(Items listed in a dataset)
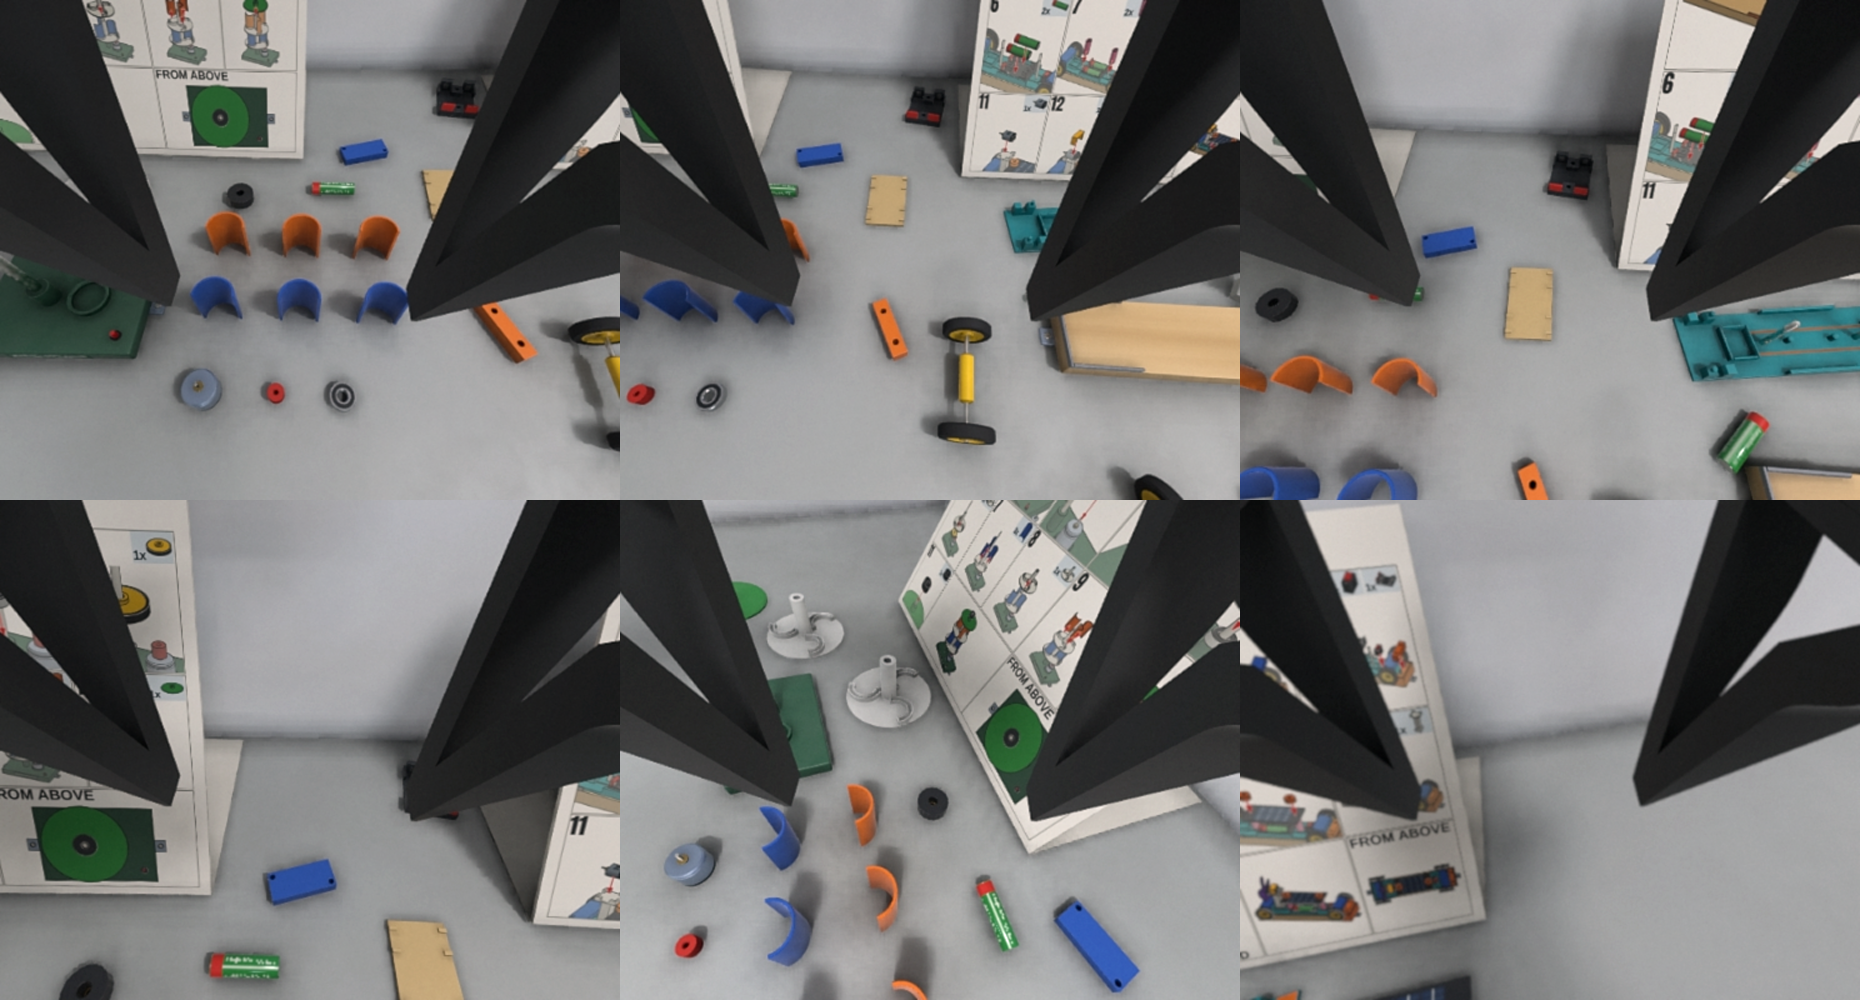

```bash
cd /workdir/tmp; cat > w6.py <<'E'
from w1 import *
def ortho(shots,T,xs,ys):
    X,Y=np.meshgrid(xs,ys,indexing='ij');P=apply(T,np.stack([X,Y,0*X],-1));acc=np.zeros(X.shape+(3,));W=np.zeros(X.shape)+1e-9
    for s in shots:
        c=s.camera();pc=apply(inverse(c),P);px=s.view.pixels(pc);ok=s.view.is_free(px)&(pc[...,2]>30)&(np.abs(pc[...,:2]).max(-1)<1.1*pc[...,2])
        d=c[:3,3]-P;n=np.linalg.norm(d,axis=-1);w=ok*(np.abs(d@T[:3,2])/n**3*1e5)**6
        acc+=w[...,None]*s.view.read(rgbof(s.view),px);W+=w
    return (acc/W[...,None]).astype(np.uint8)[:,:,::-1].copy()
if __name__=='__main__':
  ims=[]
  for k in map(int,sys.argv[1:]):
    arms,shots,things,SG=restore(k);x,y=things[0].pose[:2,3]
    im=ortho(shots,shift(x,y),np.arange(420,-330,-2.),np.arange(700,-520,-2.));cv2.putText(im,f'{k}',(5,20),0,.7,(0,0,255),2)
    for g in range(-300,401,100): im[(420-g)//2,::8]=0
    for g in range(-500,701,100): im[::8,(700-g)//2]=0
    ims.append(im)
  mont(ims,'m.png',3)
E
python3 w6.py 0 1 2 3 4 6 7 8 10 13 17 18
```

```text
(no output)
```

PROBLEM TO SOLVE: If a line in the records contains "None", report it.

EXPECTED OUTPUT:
        acc+=w[...,None]*s.view.read(rgbof(s.view),px);W+=w
    return (acc/W[...,None]).astype(np.uint8)[:,:,::-1].copy()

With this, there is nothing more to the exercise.